Das politische Erbe von Jacques Delors bleibt auch nach seinem Tod umstritten. Die einen sehen ihn als europäischen Visionär, die anderen als Totengräber der Linken.
So schreibt U. Guérot in “Le Monde”, Delors sei für eine soziale und politische Union eingetreten, doch seine Vision sei bis heute nicht verwirklicht. Guérot muß es wissen: Sie hat drei Jahre für Delors in Paris gearbeitet!
Auch für den Europarechtler A. Alemanno war Delors ein Visionär. Er lobt die “Gemeinschaftsmethode”, bei der die EU-Kommission den Lead übernimmt und sich nicht – wie unter von der Leyen üblich – von den Staaten (vor allem von Deutschland) führen lässt.
Ganz anders sieht es T. Fazi. Der Kolumnist bei UnHerd erinnert an Delors’ unrühmliche Rolle in der Linksregierung von Mitterrand und meint, der spätere Kommissionschef habe die EU auf neoliberalen Kurs gebracht. Deshalb sei er der Totengräber der europäischen Linken!
Auf Delors beruft sich heute noch Frankreichs Staatschef Macron. “We will have to choose a stronger, more sovereign Europe, in light of the legacy of Jacques Delors,” sagte er in seiner Neujahrsansprache. Dazu zähle auch die geplante Erweiterung um die Ukraine und Moldau.
An die Bürger appellierte Macron, die Expansion bei der Europawahl nicht zu “blockieren”. Dabei ist die Erweiterung längst beschlossene Sache. Die Wähler haben darauf keinen Einfluß mehr.
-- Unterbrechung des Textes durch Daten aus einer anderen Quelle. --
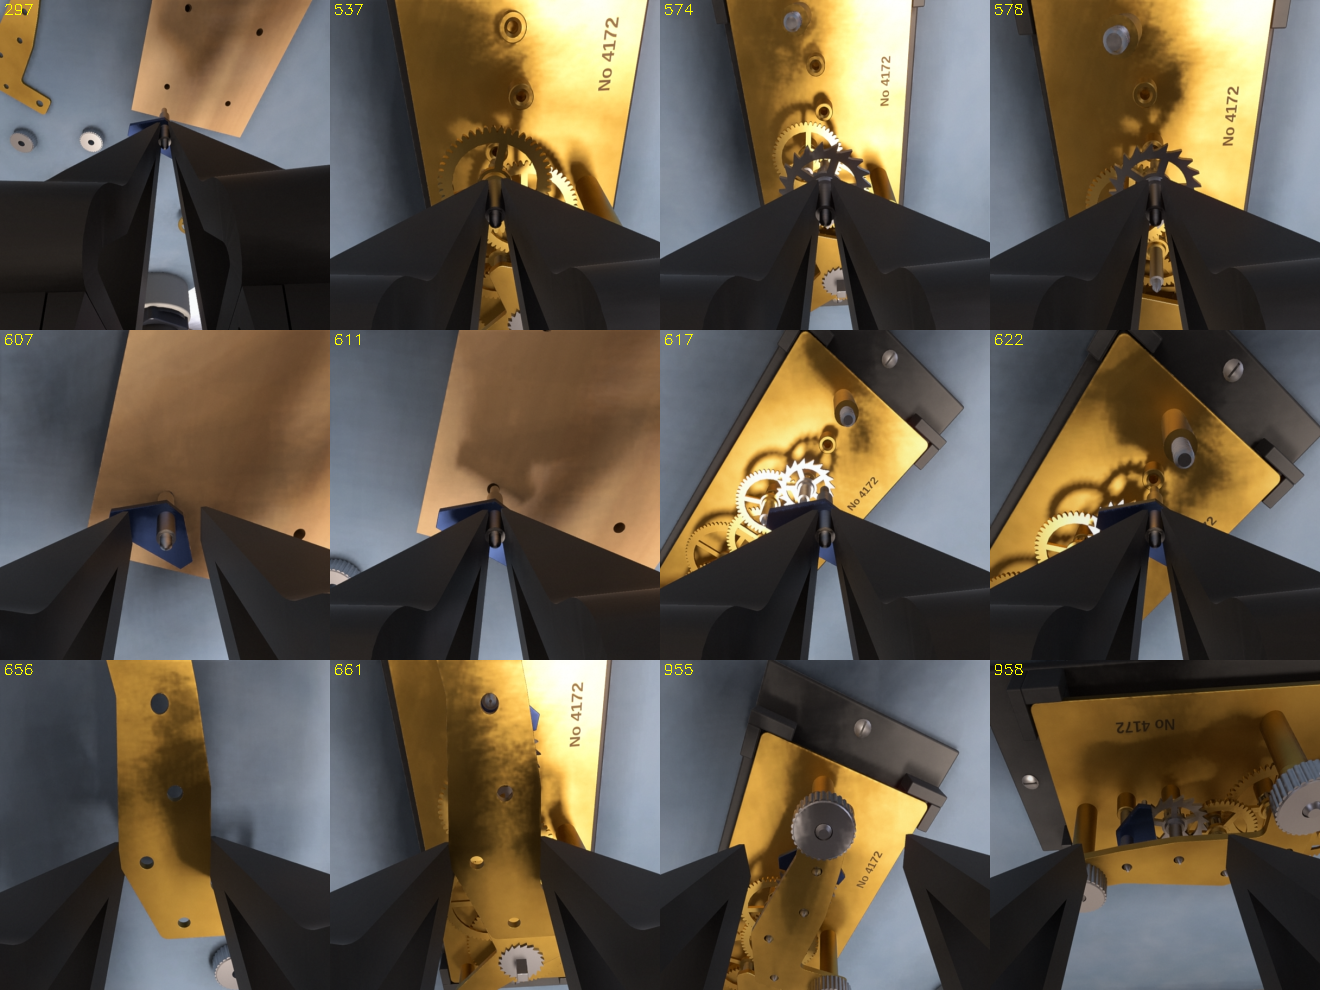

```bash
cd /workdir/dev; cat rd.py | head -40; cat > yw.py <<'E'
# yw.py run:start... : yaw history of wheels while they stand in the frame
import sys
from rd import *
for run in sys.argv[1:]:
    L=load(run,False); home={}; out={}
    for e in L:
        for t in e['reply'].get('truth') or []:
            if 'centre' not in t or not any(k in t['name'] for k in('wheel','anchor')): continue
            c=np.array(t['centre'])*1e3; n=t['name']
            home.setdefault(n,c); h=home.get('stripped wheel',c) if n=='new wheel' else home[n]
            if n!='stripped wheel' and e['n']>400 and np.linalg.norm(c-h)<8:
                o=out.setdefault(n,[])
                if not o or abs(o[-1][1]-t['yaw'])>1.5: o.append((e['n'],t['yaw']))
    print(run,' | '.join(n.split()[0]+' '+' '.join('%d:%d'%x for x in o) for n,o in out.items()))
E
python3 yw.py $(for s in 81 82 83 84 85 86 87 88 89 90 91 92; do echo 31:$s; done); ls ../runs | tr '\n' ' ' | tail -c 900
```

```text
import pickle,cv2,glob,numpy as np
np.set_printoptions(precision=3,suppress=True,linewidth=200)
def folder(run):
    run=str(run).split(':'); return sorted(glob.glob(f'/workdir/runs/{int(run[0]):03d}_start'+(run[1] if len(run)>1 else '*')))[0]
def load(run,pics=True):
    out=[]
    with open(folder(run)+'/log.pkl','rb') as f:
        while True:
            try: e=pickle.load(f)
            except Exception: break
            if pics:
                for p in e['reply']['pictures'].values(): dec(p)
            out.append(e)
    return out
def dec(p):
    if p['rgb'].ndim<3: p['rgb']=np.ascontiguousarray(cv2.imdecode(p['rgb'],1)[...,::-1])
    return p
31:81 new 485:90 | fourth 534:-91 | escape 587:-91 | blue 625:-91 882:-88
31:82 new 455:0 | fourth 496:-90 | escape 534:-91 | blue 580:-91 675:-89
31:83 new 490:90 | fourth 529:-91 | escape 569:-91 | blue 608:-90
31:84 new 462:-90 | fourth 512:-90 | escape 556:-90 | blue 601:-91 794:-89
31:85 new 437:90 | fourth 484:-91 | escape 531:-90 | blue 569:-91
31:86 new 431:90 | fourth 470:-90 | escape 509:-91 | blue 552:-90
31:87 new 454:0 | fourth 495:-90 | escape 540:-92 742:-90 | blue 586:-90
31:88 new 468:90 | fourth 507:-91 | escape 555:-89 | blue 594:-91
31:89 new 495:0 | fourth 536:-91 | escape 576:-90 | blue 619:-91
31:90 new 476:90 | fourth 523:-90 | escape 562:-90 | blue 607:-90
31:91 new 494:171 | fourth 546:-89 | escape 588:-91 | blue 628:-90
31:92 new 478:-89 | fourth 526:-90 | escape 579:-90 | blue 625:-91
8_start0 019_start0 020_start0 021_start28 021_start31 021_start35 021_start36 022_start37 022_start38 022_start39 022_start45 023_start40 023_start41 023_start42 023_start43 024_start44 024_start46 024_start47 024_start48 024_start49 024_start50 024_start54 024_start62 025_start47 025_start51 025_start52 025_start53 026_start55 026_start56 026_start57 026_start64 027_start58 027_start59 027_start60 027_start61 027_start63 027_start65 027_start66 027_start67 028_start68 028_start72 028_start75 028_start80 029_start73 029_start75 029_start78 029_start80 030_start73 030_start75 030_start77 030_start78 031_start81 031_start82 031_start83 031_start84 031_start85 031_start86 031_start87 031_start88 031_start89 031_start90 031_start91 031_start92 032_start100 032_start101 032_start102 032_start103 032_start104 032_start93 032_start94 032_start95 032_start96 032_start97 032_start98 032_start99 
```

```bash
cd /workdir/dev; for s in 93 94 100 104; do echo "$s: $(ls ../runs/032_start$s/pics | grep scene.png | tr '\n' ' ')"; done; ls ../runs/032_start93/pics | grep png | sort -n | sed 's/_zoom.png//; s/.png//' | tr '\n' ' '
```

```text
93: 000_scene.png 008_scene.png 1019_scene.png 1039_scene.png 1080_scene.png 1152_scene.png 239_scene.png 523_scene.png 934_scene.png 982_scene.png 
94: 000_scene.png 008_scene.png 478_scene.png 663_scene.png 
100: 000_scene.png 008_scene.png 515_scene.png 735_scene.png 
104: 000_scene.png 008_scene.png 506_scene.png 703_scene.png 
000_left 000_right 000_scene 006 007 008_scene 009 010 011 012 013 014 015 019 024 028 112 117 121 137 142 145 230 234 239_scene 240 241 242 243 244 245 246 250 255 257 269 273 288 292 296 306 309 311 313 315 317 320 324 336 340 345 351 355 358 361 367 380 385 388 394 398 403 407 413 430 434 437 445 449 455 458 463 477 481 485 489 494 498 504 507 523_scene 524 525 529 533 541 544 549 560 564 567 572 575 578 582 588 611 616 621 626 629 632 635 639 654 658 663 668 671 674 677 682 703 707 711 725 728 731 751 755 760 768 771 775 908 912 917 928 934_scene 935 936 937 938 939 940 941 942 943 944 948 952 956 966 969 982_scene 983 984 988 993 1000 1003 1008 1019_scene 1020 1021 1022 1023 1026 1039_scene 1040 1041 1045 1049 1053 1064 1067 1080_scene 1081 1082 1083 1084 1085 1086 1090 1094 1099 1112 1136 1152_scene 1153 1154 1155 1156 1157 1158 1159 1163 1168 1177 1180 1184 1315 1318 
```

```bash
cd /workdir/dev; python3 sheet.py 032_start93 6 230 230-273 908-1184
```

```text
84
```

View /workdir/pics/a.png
Die EU hat ein Eigenleben entwickelt; sie folgt eher Schäuble als Delors…
Siehe auch “Adieu Delors, isch over Schäuble!”
Karl
4. Januar 2024 @ 10:16
Allein schon, dass Ulrike Guérin ein faktisches Berufsverbot von ihrer hochehrwürdigen „Universität zu Bonn“ erhalten hat, sagt viel über den Tod des Erbes von Delors.
Anders als Guérin sehe ich es so: Der Sozialist Jacques Delors war der Kommissionspräsident, der den Übergang von der EG zur EU großartig gemanagt hat – und kaum war der Übergang geglückt (Maastricht 1993), war von Sozialismus / Sozialdemokratie (und auch von dem Sozialabkommen und der Sozialunion) kaum noch die Rede.
Das heißt: Delors stand genau in der Ambivalenz oder auf dem Kipppunkt oder der Rutschbahn von der Sozialdemokratie zum Neoliberalen.
Das wäre interessant zu untersuchen (z. B. auch für Gestalten wie D. Strauss-Kahn oder P. Glotz). Vielleicht könnte Oskar Lafontaine dazu befragt werden?
Wäre unter Delors ein Beitrittswunsch der Ukraine an die EU-Kommission herangetragen worden, so hätte sie ihn zunächst an die OSZE weitergeleitet. – Und in welcher Abstellkammer befindet sich die OSZE heute? In derselben wie die „strategische Autonomie“ oder sind das 2 verschiedene Abstellkammern?
ebo
4. Januar 2024 @ 11:13
Sie heißt Guérot – ansonsten Zustimmung.